The Gate to Women's Country

"The Gate to Women's Country" (ISBN 0-553-28064-3) is an English-language post-apocalyptic novel by Sheri S. Tepper written in 1988. It describes a world set three hundred years into the future after a catastrophic war which has fractured the United States into several nations. The protagonists of the story are located in Women's Country, apparently in the former Pacific Northwest. They have evolved in the direction of Ecotopia, reverting to a sustainable economy based on low-tech local agriculture and the like. They have also evolved into a nominal matriarchy where the women and children live within town walls (so-called "women's country") and most of the men live outside the town in warrior camps.

Plot

"The Gate to Women's Country" is set in the future, many generations after a nuclear war destroyed most of human civilization. The book focuses on a matriarchal nation known as "Women's Country", and particularly the city of Marthatown.
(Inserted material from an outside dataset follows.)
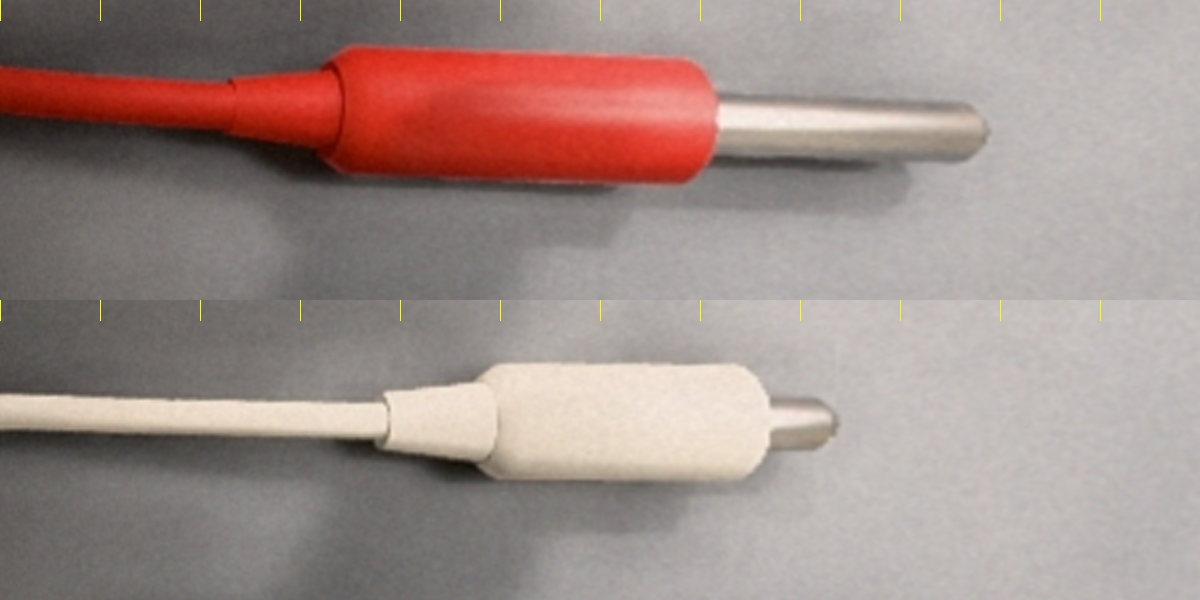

Stavia, the novel's heroine, is the younger daughter of Morgot, an important member of the Marthatown Council. The book opens with Stavia as an adult, heading for a meeting with her fifteen-year-old son, Dawid. He has spent the last ten years living outside the city walls as a warrior, as all boys do, and is now old enough to decide whether he wishes to remain a warrior or accept a life of study and service among the women. Dawid formally renounces his mother and chooses to become a full-fledged warrior.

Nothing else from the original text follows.